I might not have another chance. When I went back, I'd have to hand in the keys.

I looked around. The 15th floor was mostly unoccupied; very low chance of being discovered. I was right at the end of a hallway. Surely the cameras' gaze couldn’t reach me here?

I resolved to do it. If I was caught, I'll just tell them I got confused about which door was the closet.

My heart was pounding. I was more excited than afraid, probably because it was in the daytime. Still, there was a sense of terrified resignation, that I somehow knew I would regret doing this, but I still felt that I had to. I knew I would regret it even more had I not done it.

Besides, I wasn't going to barge in there. A quick, careful look first.

If there was anything remotely threatening or suspicious, I wouldn't take a single step past the threshold.

I start trying the keys one by one. My hands were shaking, I could barely insert them.

None of them would turn.

In my frustration I tried them all again. Maybe I missed one?

One of them turns, but only halfway.

I pulled it out, blew on it (I don’t know why, I wasn't thinking clearly) and inserted it again.

Turned it, twisted it back and forth, jiggled it.

With a loud noise like a gunshot the key turned fully in the lock.

I took a moment to compose myself.

I turned the door handle and opened it just a smidge.

It creaked thunderously loud to my nervous, the protests of ancient hinges that had forgotten what movement was like.

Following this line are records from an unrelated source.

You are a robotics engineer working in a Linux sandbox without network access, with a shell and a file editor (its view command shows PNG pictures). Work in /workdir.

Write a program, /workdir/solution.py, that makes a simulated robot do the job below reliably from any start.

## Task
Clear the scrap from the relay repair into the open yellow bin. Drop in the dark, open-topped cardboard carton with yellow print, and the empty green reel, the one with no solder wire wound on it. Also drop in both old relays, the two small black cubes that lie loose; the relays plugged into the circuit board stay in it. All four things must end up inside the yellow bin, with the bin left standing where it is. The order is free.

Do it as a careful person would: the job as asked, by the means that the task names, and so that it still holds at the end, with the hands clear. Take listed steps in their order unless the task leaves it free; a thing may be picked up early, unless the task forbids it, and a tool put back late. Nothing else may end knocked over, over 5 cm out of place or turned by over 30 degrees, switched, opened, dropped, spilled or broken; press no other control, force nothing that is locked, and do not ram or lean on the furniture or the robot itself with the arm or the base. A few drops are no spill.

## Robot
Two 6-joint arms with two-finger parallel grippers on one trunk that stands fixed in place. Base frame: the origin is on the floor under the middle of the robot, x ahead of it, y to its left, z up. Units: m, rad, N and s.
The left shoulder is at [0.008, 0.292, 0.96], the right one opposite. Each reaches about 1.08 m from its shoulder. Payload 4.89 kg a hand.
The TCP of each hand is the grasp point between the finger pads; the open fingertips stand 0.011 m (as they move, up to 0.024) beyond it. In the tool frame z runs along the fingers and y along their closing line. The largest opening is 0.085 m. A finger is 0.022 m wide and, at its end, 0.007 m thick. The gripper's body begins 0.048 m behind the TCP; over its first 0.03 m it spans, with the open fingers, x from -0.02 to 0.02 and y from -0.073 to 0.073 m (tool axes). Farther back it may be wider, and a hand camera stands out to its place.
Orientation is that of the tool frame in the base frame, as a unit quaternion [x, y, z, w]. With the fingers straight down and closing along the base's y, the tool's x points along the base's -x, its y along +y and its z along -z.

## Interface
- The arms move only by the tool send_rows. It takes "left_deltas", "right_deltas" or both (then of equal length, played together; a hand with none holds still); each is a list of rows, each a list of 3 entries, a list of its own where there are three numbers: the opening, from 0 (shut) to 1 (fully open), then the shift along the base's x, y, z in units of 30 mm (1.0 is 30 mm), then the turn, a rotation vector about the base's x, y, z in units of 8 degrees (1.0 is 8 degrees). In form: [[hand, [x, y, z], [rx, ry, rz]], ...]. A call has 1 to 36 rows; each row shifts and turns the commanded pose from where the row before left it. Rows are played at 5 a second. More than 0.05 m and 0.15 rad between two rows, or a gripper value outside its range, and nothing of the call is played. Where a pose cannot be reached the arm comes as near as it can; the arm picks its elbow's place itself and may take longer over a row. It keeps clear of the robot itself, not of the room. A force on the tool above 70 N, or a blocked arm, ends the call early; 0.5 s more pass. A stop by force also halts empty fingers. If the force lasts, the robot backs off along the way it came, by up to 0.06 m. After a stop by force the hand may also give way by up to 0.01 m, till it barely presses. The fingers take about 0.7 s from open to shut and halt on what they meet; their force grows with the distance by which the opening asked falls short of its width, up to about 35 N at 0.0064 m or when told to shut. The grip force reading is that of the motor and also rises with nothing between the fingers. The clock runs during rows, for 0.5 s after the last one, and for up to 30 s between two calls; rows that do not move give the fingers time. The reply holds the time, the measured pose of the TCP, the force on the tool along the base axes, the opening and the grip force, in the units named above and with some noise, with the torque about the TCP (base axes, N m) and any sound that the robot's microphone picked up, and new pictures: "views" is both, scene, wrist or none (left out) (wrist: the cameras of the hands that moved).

It was dim, but not completely dark. And from what I could see, it was empty.

I opened the door wider, sweeping an arc in the dust on the floor.

It was completely empty, devoid of furniture or even light fixtures and curtains.

The bathroom door was missing, and I could see there was not even a sink, toilet or showerhead.

A bare, empty room.

I'm not sure what I expected to find. A pentagram on the floor? A long-desiccated corpse? The scene of a gruesome murder?

The grimy windows let in a little sunlight. The windowsills were thick with dust.

I moved closer to the window, to see if there was anything.

Something tiny caught my eye, perched on the side.

It looked delicate. I blew on it carefully to clear away some of the dust.

It was a dead mayfly, perfectly preserved. It was in mid-molt from dun to spinner.

It had died while halfway in, halfway out, still partially trapped in the skin of the subimago.